Saturday, August 6, 2022

#219 / Coming Unstuck

 

Reading The New Yorker Magazine on a regular basis is an easy way to access the intellectual debates and discussions taking place in contemporary American society. The New Yorker is structured as follows: (1) A Table Of Contents; (2) A list of Contributors; (3) "The Mail" (basically what would be called "Letters to the Editor" in a newspaper); (4) "Goings On About Town," a listing of theatre, dance, music, and gallery events the magazine thinks worth noting; (5) "Tables For Two," a restaurant review; (6) "The Talk Of The Town," short commentaries on national and New York City topics, some profoundly serious and others with a comic cast; (7) The rest of the magazine, which includes articles about almost everything: movies, medicine, sports, books, personal profiles, puzzles, and cartoons - not to mention poetry and fiction.
 
"The Talk Of The Town" section of the August 8, 2022, edition of The New Yorker begins with a "Comment" by Bill McKibben. In the print version of the magazine, McKibben's Comment is headlined, "Highs And Lows." You can probably slip by any paywall in place and read McKibben's Comment by clicking that link. 
 
Here is what McKibben says about the truly extraordinary temperatures recorded in the Midlands of England in late July of this year, where monthly temperature records have been maintained since 1659 and where daily recorded temperature data has been tallied since 1772:

Until last month, the highest daily mean ever measured there was 25.2 degrees Celsius, or about 77.4 degrees Fahrenheit, in August of 2020. Then, on July 19th, as an epic heat wave swept across the British Isles, the mark was reset at 28.1 Celsius, or 82.6 Fahrenheit. If that hadn’t happened, topping the previous high by a full 5.2 degrees Fahrenheit would have seemed statistically impossible. The fact that it did happen is frightening—a sign of a world coming unstuck.
 
In case you have been feeling that the world might be "coming unstuck," join the crowd. We tend to feel that the world is "coming unstuck" because it is!

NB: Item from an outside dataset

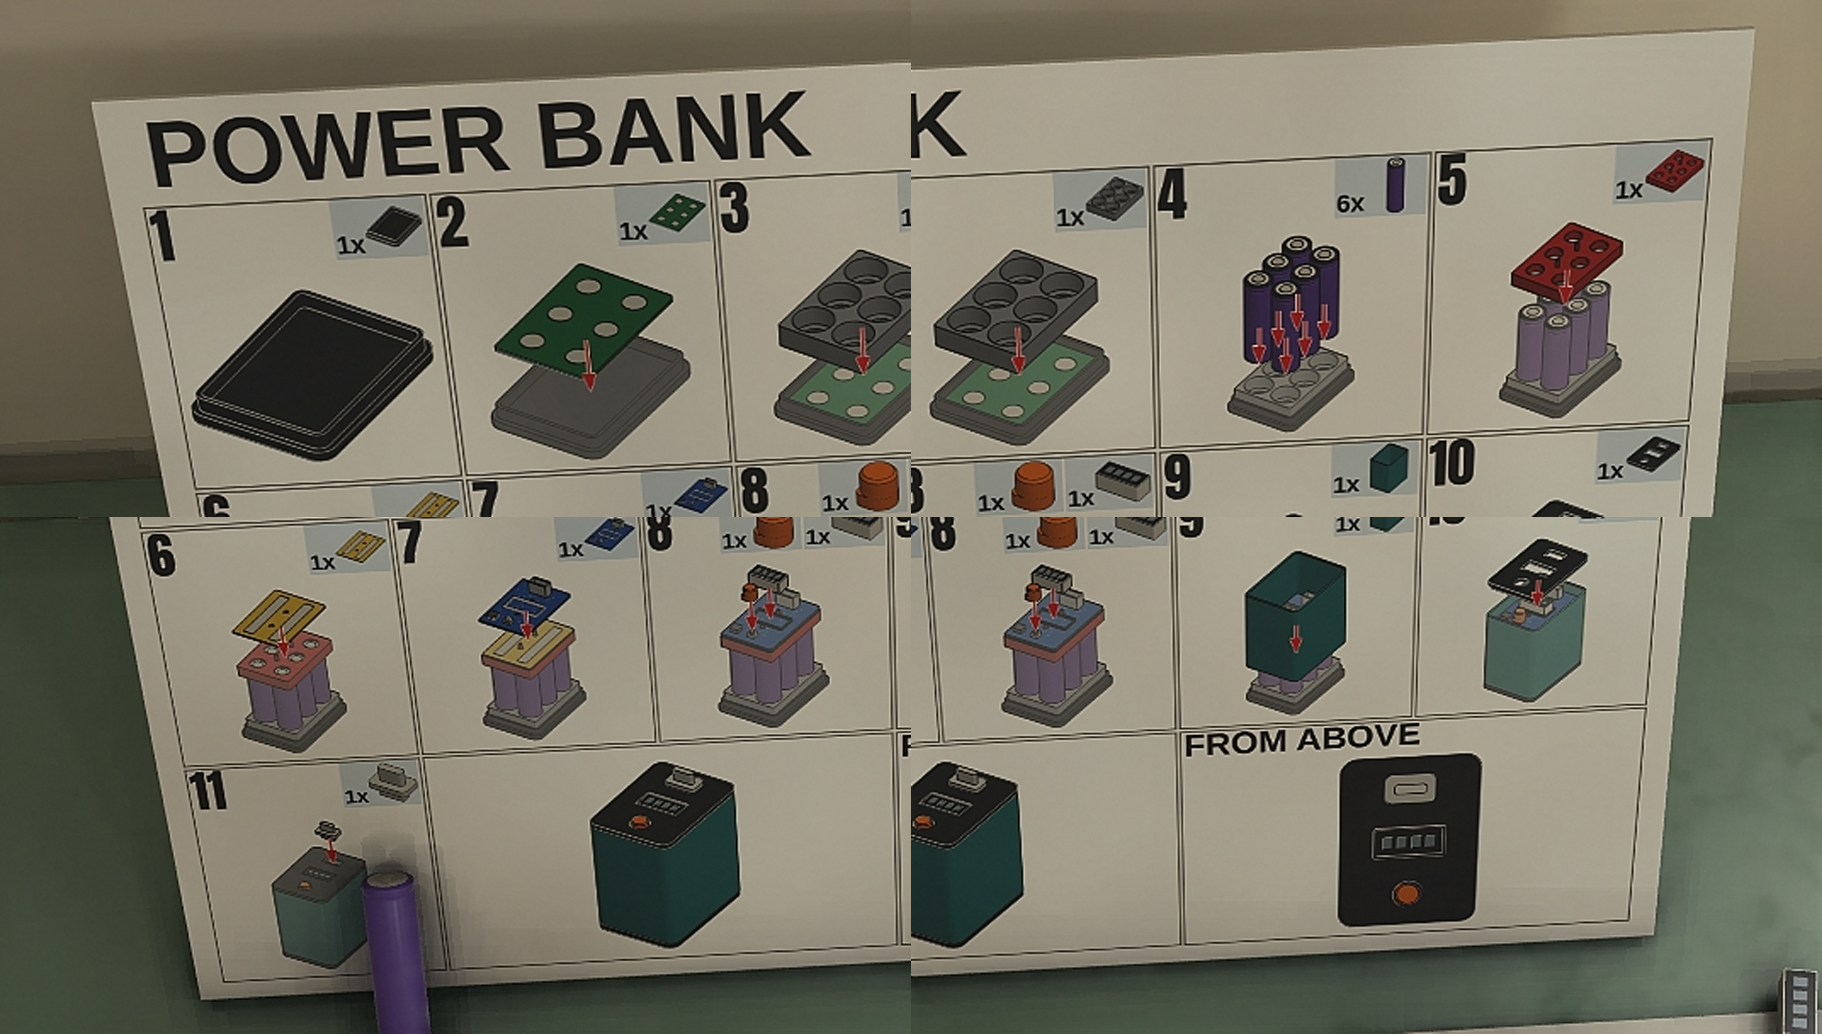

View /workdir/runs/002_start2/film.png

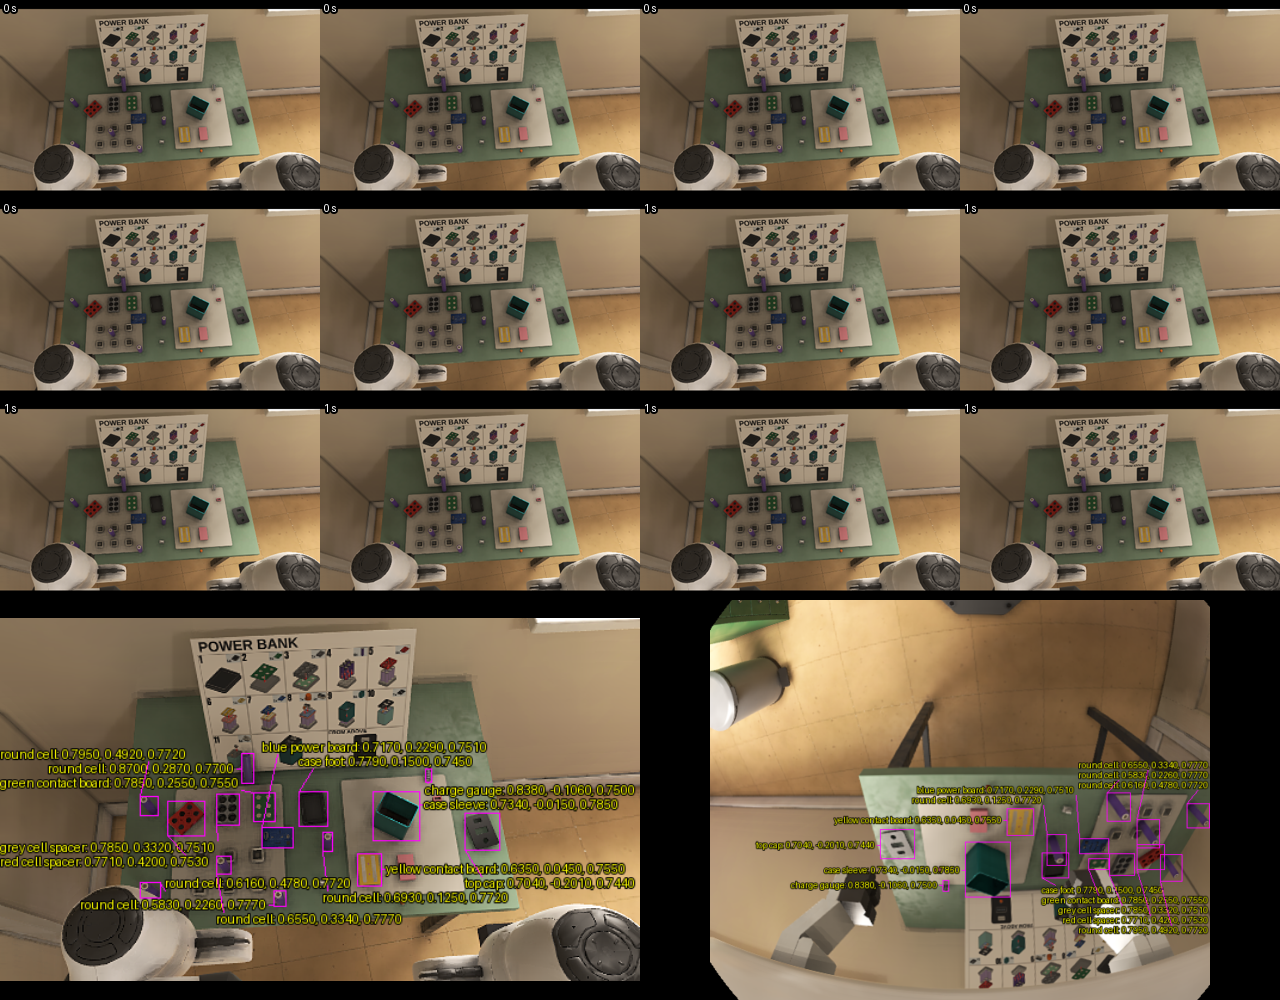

McKibben goes on, after the rather dire first part of his Comment, to give us some "good news" and some "bad news." McKibben says, by way of "good news," that the climate bill now pending in Congress is, taken as a whole, a "triumph." The bill is "the most ambitious climate package ever passed in the U.S., and would allow the country to resume a credible role as an environmental leader."
 
McKibben does note that the bill reflects the "lingering power of the fossil-fuel industry." Nonetheless, he says, "assuming that the Democrats stand together," the overall impact will be "worth it, in carbon terms," though "there's no denying that it will set a problematic example around the world."
 
The latest news is that the Democrats are, indeed, going to "stand together." Joe Manchin is on board, and Arizona Senator Krysten Sinema has now announced that she will support the bill, too, since Democratic leaders "agreed to drop a $14 billion tax increase on some wealthy hedge fund managers and private equity executives that she had opposed, change the structure of a 15 percent minimum tax on corporations, and include drought money to benefit Arizona."
 
So, that's the "good news." The "bad news" that McKibben delivers is about what is happening elsewhere in the world:

Last week, the Democratic Republic of the Congo announced that it hopes to become “the new destination for oil investments,” and scheduled an auction of oil and gas leases in its vast rain forest, including parts of the biologically diverse Virunga National Park, a sanctuary for endangered mountain gorillas. The government also aims to allow drilling in the nation’s extensive peatlands, which are an effective storehouse for carbon; in fact, they hold as much carbon as the entire world emits in three years.
Opening the region up to drilling wouldn’t just add fuel to the fire—it would shut off a hose that fights the flames. Still, in addition to doing whatever is possible to dissuade the D.R.C. from allowing that, it’s worth viewing the announcement as a trolling of other nations, such as this one, that continue to think they have a right to expand fossil-fuel production. Tosi Mpanu-Mpanu, Congo’s longtime climate representative, has been at every big global climate meeting since 2007, so he no doubt knew exactly how much controversy he’d unleash when he told a reporter from the Times last week that his country’s priority is to generate revenue to fight poverty—“not to save the planet.”
 
There would be a way to prevent the kind of oil company activities in the Congo that McKibben indicates are just around the corner. However, the United States government would have to apply "sanctions" to any fossil fuel company that tried to do what McKibben says they're planning to do. 
 
How likely is that? Given what seems like the rather significant "lingering power" of the oil companies in this country, I wouldn't bet on our ability to do what needs to be done. As McKibben observes, we're not cutting back on new oil production efforts in the United States. Until we do that, the chance that we can stop expansion elsewhere in the world is, to use McKibben's word, "problematic." 
 
In short, as I read McKibben's Comment, the "bad news" may outweigh the "good news." And if that's the case, the World of Nature, upon which we absolutely depend, for everything, is going to continue to "come unstuck."